Of Chaos and Criticism
“May the odds be ever in your favor,” a smiling Effie Trinket declares to a crowd of grim faces; the pink-haired administrator is about to draw the names of the next two tributes who will represent District 12 at the 74th Hunger Games. Along with tributes from the other districts, they will be thrown into an arena to fight until only one is left standing. Their chances of survival are incredibly slim—the truth is, in nearly every dystopian plot, the odds are hardly in anyone’s favor. Oppressed by the system, the characters in these stories must rise to the occasion, challenge the norm and break free from their respective situations. Various predicaments may make these heroes miserable, but the readers certainly aren’t. After all, their struggles make for an epic adventure. With the upcoming release of films like The Giver and The Maze Runner, dystopian fiction is again becoming the talk of the town.

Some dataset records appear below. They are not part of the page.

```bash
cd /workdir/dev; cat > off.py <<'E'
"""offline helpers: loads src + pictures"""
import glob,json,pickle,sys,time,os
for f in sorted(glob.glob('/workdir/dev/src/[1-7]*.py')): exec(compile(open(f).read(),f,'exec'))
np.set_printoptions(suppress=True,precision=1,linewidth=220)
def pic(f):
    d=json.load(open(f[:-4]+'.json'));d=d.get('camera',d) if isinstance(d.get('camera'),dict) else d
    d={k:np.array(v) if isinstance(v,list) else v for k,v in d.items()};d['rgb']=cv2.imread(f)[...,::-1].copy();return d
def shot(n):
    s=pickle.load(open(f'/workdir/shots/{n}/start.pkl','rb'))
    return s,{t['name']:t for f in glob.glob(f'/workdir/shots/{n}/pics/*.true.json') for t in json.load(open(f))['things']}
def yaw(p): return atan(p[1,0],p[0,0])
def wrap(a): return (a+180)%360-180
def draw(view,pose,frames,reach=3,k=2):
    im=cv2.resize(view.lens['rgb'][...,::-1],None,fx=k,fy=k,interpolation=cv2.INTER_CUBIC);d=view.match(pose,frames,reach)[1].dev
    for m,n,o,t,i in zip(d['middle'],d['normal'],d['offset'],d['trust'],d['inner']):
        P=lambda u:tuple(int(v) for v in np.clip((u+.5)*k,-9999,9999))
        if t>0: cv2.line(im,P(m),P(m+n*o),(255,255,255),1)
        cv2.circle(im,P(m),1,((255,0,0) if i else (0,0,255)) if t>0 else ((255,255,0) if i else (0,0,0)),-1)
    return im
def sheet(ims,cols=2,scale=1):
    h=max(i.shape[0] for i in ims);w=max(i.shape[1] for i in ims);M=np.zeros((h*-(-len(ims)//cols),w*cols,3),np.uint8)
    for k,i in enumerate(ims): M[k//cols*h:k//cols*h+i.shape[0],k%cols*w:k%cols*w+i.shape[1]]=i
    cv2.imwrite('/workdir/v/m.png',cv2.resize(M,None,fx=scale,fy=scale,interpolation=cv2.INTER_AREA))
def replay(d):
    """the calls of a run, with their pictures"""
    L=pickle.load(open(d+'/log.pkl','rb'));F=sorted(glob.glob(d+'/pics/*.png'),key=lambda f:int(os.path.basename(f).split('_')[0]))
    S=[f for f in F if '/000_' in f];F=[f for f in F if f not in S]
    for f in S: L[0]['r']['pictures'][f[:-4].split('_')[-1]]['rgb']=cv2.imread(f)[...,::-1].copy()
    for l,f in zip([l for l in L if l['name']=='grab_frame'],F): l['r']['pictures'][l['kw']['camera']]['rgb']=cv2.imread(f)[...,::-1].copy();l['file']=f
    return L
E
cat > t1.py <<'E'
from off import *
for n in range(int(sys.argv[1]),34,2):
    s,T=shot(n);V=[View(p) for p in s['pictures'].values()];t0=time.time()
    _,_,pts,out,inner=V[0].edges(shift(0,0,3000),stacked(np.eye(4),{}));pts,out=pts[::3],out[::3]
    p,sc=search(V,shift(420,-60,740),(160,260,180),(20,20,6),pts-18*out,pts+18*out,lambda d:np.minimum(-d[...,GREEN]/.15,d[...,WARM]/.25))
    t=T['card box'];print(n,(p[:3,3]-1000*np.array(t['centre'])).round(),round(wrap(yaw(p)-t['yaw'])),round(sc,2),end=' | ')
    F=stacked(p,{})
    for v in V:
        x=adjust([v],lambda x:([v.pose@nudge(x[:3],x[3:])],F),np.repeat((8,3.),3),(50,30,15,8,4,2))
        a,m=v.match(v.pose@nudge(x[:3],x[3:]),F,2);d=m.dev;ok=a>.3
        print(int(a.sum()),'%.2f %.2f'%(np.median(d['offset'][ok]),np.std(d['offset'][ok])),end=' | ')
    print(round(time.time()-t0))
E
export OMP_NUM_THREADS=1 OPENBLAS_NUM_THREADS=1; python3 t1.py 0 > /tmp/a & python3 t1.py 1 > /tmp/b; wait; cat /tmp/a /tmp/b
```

These film adaptations are a testament to the genre’s enduring relevance and its ability to leave us at the edge of our seats.
Past, present and future
According to Maria Mina, a part-time lecturer at the English Department who specializes in science fiction, the dystopian world is essentially a failed utopia. While utopian novels speculate as to what a perfect society might be like, dystopian novels paint a much bleaker picture of reality. “We cannot point to a single text and say, ‘This is the beginning of dystopia,’ but we can do that with utopia,” Mina explains. Usually interpreted as a social satire, Thomas More’s iconic Utopia (1516) was the very first of its kind. It was set in a fictional island with its own unique set of customs, which contradicted those of European society at the time.
“On the surface, dystopia has the appearance of a utopia,” Mina explains. “The majority of the people who dwell in it embrace it, even when it opposes them.” Both feature a regulated society where the fate of the individual rests in the hands of the state. But while totalitarian rule breeds peace and order in a utopia, this desire for perfection can eventually lead to self-destruction in a dystopia. Mina cites the release of H.G. Wells’ The Time Machine (1895) as a pivotal moment in dystopian literature because of its setting. Before it was published, most dystopian stories were set in a different place; Wells’ novella, on the other hand, is set in a distant time, following the Time Traveller nearly 30 million years into the future. He is shocked by what he finds because, as Mina claims, “[dystopia] is the nightmare of the future.”
The dystopia largely came about due to society’s disillusionment with science. Although science was first seen as a life-saving force, its reputation eventually took a turn for the worse, especially in the wake of two World Wars and the atomic bombings of Hiroshima and Nagasaki. “Science for us is, at best, a double-edged sword,” Mina says. “We think of it as something that’s far more likely to kill us than save us all. ”Jocelyn Martin, Ph.D., an assistant instructor at the English Department with a specialization in trauma studies, adds that the popularity of the genre grew more pronounced after the end of the Cold War, the crumbling of the Berlin Wall and the 9/11 attacks. In this modern day and age, the enemy can no longer be easily identified. “This global unease reveals itself in the interrogation of the status of the heroin recent films,” she adds.